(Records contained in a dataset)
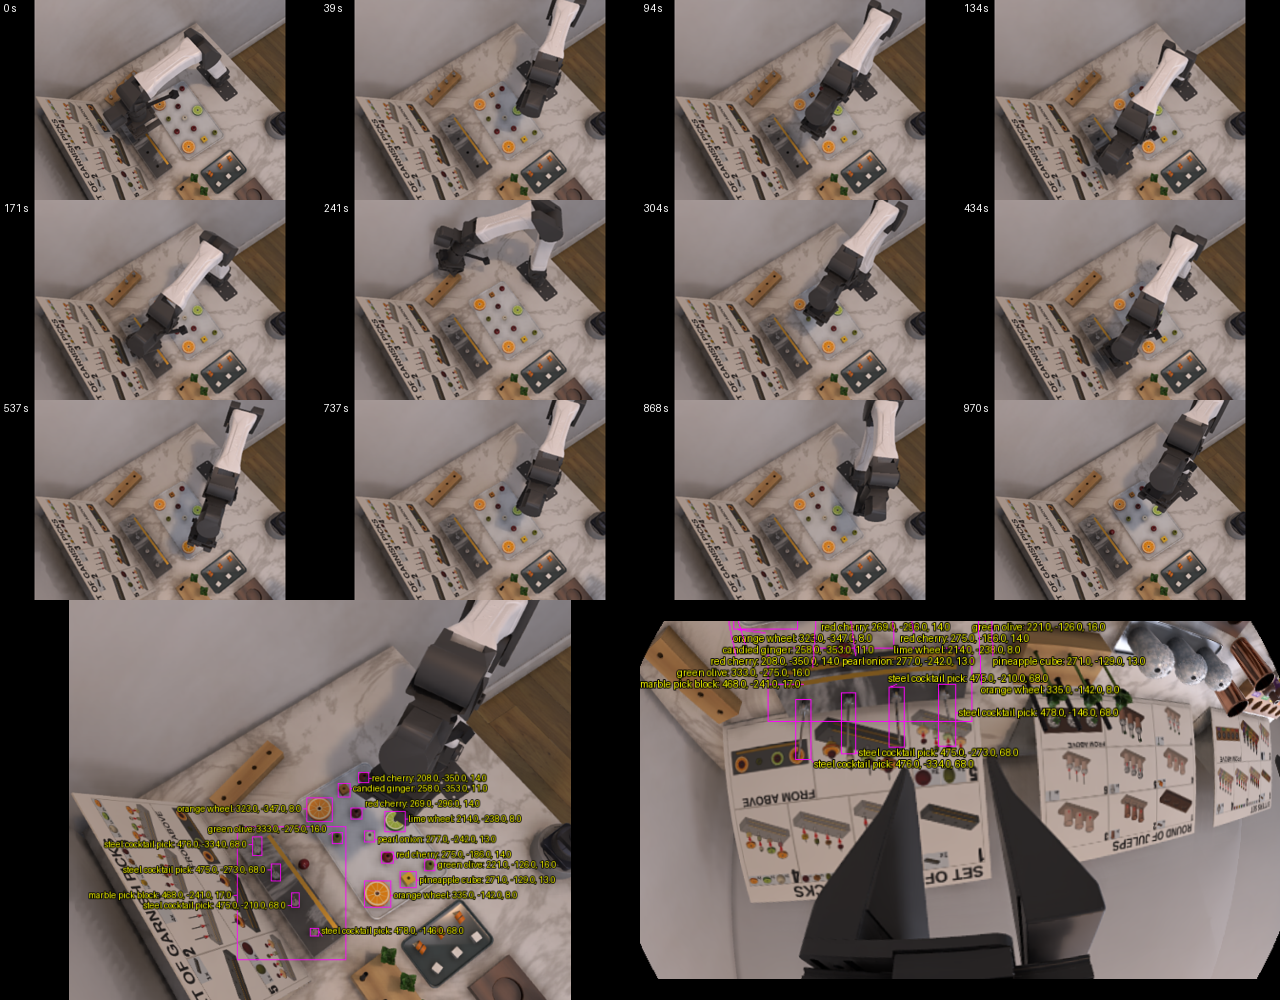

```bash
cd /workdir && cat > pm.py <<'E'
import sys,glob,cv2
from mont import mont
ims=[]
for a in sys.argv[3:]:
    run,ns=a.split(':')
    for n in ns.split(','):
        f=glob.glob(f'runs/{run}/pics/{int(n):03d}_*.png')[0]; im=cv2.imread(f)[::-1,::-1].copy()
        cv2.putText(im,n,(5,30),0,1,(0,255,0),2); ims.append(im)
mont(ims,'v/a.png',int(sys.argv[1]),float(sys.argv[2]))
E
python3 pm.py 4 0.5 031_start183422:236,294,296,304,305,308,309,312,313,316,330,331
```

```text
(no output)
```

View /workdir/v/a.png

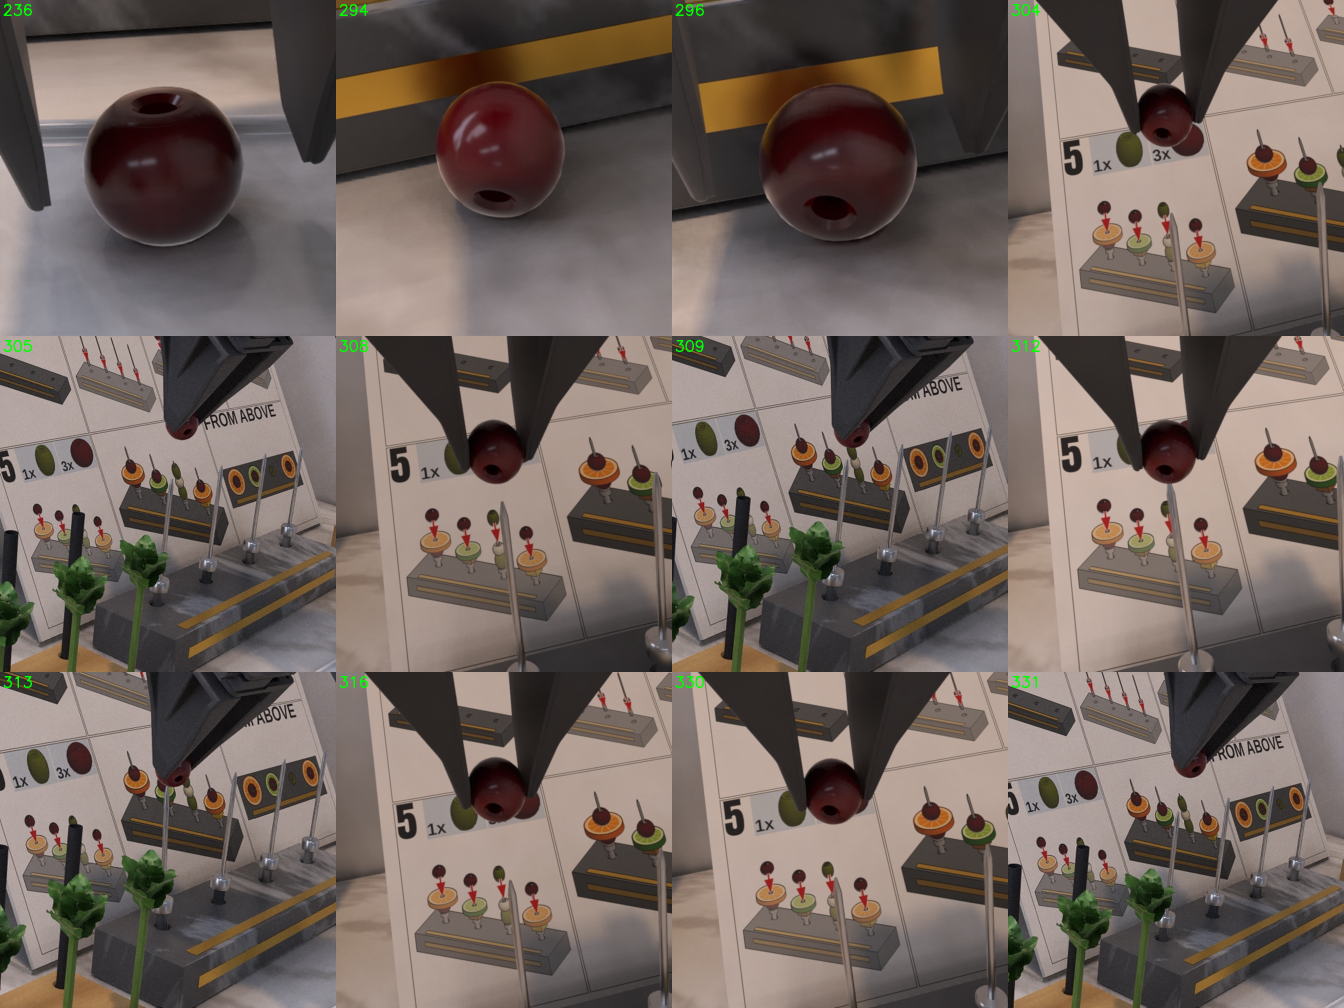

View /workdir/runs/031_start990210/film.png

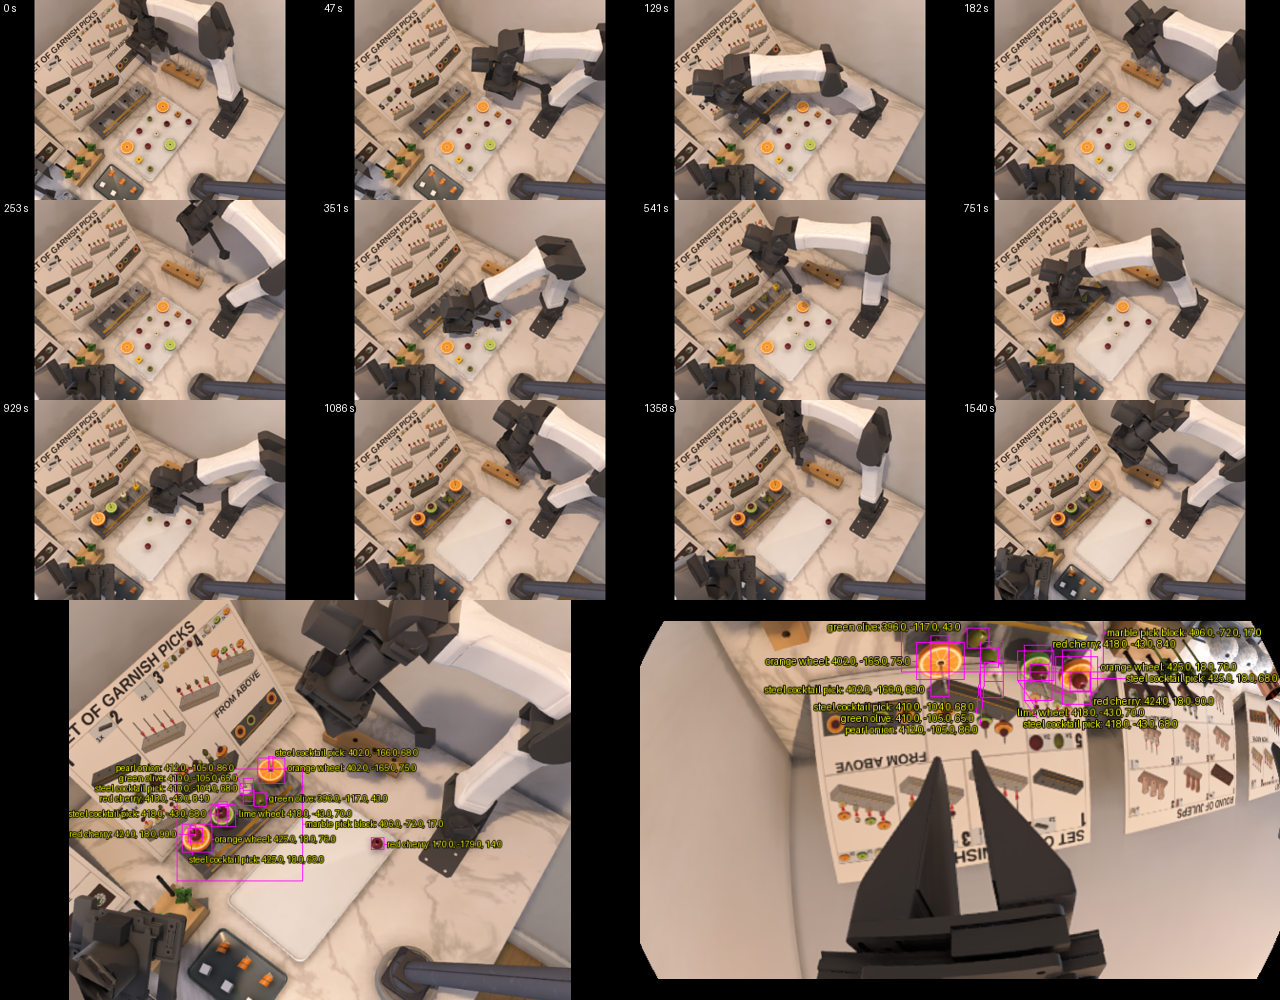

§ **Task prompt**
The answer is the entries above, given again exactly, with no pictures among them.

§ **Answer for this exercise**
```bash
cd /workdir && cat > pm.py <<'E'
import sys,glob,cv2
from mont import mont
ims=[]
for a in sys.argv[3:]:
    run,ns=a.split(':')
    for n in ns.split(','):
        f=glob.glob(f'runs/{run}/pics/{int(n):03d}_*.png')[0]; im=cv2.imread(f)[::-1,::-1].copy()
        cv2.putText(im,n,(5,30),0,1,(0,255,0),2); ims.append(im)
mont(ims,'v/a.png',int(sys.argv[1]),float(sys.argv[2]))
E
python3 pm.py 4 0.5 031_start183422:236,294,296,304,305,308,309,312,313,316,330,331
```

```text
(no output)
```

View /workdir/v/a.png


View /workdir/runs/031_start990210/film.png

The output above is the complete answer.